Et puis, l’émergence du numérique et ses ivresses indélébiles ont eu raison de la raison. Nous nous sommes pris à imaginer que le virtuel pourrait se substituer au réel pour notre plus grand bonheur. Et soudain, tels des papillons de nuit, nos adultes puis leurs enfants se sont rués sur le flamboiement des écrans : ils se sont brûlé les ailes, à tout jamais. Quelque chose en eux est mort : la capacité de rêver. Parce que le rêve ne se nourrit pas d’obscurité refoulée mais de lueurs perpétuellement renouvelées en nous. Aujourd’hui, je m’aperçois, mais je ne suis pas le seul, que dans une société à la fois mercantile et hygiéniste, le rêve se conçoit comme impropre à l’épanouissement. C’est le rêve effectivement exaucé par nos élites arides et nos dirigeants machiavéliques : nous priver de nos rêves. Par quel(s) procédé(s) ? Il suffit de nous condamner à n’être jamais seuls et sereins. Par le biais du numérique et des écrans nous est infligé le supplice (si doux pour certains) de ne jamais avoir le loisir de penser. 

ll nous faut toujours être distraits. Distraits par les angoisses (pandémies, insécurité, effondrements entres autres économiques et climatiques).

Distraits par une quantité industrielle de vidéos et de films qui partout pullulent. Distraits par pléthore de potins et de futilités dont accouche à chaque seconde une société qui ne sait plus se mettre en quête de l’essentiel. Jusqu’au cœur de la nuit, nos portables sont prêts à sonner, à grésiller, à nous rappeler à l’ordre, dans un monde où l’Ordre s’incarne dans la proclamation de tous les désordres imaginables. Plus le temps d’être seul et serein.

De même, plus le temps de réfléchir. Plus le temps d’accorder du temps aux autres, plus du tout le temps de dormir tranquillement.
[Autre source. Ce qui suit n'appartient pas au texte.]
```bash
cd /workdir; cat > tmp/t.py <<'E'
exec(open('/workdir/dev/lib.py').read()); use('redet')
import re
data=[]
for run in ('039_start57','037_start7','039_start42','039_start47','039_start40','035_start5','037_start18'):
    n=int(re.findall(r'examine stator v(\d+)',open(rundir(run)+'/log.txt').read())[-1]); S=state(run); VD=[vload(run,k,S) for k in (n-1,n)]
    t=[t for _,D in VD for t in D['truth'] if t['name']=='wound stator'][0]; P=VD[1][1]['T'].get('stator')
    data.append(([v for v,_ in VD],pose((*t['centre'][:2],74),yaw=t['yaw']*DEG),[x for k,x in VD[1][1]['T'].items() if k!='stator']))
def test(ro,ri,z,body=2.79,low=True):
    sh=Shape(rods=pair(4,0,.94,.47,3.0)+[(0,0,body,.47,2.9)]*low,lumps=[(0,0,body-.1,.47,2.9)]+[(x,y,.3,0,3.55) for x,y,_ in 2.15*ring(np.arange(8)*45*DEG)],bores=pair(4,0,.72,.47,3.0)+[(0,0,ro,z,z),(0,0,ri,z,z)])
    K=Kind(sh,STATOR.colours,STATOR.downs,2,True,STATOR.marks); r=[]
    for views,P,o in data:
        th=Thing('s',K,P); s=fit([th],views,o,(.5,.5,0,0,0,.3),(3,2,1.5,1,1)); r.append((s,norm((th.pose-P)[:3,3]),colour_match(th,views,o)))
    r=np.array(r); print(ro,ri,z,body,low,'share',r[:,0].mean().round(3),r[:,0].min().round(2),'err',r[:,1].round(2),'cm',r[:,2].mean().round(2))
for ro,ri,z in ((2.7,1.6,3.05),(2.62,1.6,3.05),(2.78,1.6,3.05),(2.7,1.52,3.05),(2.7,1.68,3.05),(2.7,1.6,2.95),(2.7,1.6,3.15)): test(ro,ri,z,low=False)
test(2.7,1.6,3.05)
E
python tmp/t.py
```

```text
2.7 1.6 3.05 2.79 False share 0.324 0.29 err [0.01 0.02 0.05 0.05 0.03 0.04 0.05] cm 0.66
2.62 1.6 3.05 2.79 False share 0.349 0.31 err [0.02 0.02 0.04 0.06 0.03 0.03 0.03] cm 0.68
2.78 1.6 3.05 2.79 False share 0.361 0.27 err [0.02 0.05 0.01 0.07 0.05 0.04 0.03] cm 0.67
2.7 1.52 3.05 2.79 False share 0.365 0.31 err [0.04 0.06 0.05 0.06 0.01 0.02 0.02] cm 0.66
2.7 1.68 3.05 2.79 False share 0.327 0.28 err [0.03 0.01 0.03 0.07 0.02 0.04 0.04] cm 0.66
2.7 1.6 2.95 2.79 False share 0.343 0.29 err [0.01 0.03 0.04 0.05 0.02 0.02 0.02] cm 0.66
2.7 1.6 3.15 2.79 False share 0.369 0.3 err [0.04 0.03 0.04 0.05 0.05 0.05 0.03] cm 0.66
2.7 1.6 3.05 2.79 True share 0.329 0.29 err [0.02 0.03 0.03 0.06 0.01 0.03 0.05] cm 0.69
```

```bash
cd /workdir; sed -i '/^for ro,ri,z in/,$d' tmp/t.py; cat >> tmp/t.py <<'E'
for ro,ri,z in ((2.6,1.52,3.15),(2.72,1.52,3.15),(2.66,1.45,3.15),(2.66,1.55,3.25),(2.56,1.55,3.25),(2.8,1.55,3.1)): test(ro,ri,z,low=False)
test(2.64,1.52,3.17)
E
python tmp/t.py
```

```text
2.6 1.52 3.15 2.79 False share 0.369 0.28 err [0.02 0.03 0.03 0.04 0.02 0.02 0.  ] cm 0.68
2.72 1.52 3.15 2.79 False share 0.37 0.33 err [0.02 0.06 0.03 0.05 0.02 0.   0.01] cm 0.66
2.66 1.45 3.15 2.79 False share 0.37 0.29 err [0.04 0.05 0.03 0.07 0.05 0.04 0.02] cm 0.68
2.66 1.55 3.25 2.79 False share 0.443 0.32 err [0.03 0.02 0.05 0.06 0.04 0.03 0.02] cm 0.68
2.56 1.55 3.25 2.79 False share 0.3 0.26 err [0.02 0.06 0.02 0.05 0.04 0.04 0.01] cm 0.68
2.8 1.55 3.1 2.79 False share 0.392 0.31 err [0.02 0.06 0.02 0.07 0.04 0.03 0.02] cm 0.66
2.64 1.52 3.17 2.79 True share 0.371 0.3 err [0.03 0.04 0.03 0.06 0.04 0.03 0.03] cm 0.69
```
Jadis tenus à l’écart des vices « propres » aux adultes au milieu de cette friche qu’était l’enfance, où les caractères mûrissaient lentement, les gosses puis les ados sont désormais ligotés à l’obligation de la fébrilité voire l’effervescence intérieure par les portables qui tiennent lieu d’école.

L’offensive des « wokistes » (adeptes du wokisme) et des nouveaux tenants de la morale que génère le communautarisme nous condamne à nous désarmer en matière de vocabulaire : à tel point que les joueurs de scrabble, officiellement, ne peuvent recourir à des mots soudains voués aux gémonies…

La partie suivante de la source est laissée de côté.